Ukraine won three gold, five silver, and four bronze medals at the 2024 Summer Olympics in Paris, placing 22nd among 84 competing countries as the games came to an end on Aug. 11.
Ukraine received the biggest number of gold medals at the Olympics since 2012, when it won five at the London Games.
Ukraine's Olympic triumphs were celebrated back home, where positive news is rare and Russian troops continue to launch daily attacks against civilians while steadily advancing on the battlefield.
The Olympics kicked off on July 24, with some events held two days before the opening ceremony on July 26.
Only 140 Ukrainian athletes competed at the Olympic Games in Paris this year, the smallest number in the history of the country's participation in the games, as Russia's war has damaged or destroyed sports' facilities and frequent air raid alerts interrupt training.
China took first place at the Olympics, winning 40 gold, 27 silver, and 24 bronze medals, followed by the U.S. and Japan.
Russian and Belarusian athletes were allowed to compete in the games as Individual Neutral Athletes (AINs) with "strict eligibility conditions" – which included being banned from team participation and displaying any flags or official identification with either country.
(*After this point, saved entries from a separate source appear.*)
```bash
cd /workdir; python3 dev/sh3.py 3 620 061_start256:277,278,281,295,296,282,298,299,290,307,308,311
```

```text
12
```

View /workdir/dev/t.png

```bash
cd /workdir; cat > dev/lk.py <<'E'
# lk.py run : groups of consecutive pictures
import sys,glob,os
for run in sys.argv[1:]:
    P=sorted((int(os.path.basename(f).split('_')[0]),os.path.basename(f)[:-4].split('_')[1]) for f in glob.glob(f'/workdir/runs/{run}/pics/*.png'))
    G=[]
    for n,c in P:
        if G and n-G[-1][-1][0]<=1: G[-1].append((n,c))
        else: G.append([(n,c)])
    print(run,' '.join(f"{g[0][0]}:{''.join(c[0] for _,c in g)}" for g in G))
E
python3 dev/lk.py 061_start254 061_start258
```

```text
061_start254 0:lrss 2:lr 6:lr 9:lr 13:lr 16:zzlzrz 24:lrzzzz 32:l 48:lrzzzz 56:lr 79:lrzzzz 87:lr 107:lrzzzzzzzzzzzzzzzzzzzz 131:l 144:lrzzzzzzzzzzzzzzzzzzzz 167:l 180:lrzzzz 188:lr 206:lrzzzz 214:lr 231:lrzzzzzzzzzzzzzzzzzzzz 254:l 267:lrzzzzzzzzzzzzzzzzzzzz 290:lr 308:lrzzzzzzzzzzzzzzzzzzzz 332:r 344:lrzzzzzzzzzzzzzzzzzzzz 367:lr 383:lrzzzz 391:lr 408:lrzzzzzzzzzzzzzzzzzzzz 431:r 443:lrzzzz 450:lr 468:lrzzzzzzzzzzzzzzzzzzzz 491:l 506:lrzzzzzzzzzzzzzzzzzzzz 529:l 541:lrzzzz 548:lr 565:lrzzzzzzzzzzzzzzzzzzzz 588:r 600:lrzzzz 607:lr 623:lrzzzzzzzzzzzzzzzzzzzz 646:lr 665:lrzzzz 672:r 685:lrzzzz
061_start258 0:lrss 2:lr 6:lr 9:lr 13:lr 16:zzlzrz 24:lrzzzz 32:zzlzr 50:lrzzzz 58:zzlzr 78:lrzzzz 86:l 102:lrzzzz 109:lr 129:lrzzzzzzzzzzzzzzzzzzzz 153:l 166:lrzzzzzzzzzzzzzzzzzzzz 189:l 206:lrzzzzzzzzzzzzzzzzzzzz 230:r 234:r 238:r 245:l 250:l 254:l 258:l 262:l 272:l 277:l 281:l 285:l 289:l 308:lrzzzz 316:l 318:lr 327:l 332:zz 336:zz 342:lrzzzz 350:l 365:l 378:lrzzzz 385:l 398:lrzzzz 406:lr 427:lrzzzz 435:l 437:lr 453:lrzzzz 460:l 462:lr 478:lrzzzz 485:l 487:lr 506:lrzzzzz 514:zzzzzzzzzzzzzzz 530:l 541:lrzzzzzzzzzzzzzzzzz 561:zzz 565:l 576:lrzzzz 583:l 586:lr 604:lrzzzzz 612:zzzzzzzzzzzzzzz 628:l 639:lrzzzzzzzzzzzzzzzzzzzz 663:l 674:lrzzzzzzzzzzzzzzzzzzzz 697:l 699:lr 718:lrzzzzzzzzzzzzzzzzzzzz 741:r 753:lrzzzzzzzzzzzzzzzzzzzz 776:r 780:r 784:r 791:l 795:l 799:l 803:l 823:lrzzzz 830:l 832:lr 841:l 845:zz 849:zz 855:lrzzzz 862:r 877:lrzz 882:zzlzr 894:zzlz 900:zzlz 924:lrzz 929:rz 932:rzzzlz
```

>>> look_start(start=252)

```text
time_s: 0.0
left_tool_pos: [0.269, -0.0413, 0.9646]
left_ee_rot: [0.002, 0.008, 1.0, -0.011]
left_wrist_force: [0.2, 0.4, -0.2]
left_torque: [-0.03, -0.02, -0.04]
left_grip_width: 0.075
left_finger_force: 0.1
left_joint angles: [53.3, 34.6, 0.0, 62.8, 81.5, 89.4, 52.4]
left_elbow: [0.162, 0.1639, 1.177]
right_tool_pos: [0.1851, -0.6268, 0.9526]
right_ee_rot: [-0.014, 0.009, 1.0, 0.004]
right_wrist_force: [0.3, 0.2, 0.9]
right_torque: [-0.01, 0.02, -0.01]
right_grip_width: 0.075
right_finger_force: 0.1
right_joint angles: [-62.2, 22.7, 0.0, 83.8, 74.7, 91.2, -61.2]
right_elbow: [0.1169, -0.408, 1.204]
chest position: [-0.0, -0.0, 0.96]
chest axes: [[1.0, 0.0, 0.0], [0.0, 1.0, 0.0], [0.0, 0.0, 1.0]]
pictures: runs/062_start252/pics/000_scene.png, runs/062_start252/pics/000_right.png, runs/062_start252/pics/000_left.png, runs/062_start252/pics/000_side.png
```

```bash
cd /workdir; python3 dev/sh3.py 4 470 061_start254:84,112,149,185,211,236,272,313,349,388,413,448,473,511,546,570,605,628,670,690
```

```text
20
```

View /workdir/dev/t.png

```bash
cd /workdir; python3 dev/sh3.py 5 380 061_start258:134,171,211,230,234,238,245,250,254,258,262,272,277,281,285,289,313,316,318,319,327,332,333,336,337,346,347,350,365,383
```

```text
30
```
Among Ukraine's highlights of the Olympics are the women's saber fencing team winning the war-torn country's first gold at the games and two of its athletes placing first and third in women's high jumps.
Fencer Olga Kharlan led her team to the finals in women's saber fencing after taking bronze on July 29. The six-time Olympic medalist beat South Korea's Choi Se-bin 15-14 in a fiercely contested match.
Ukrainian high jumpers Yaroslava Mahuchikh and Iryna Gerashchenko won gold and bronze at the Olympics. The 22-year-old Mahuchikh, currently the world record holder for women's high jump, won the competition with a jump of 2.00 meters.
Ukrainian wrestlers Parviz Nasibov and Zhan Beleniuk also won silver and bronze, respectively, at the Olympics. Beleniuk, who won gold in Tokyo and is also a Ukrainian lawmaker, retired after winning bronze in men's Greco-Roman wrestling in the 87-kilogram category, beating Polish athlete Arkadiusz Kulynycz.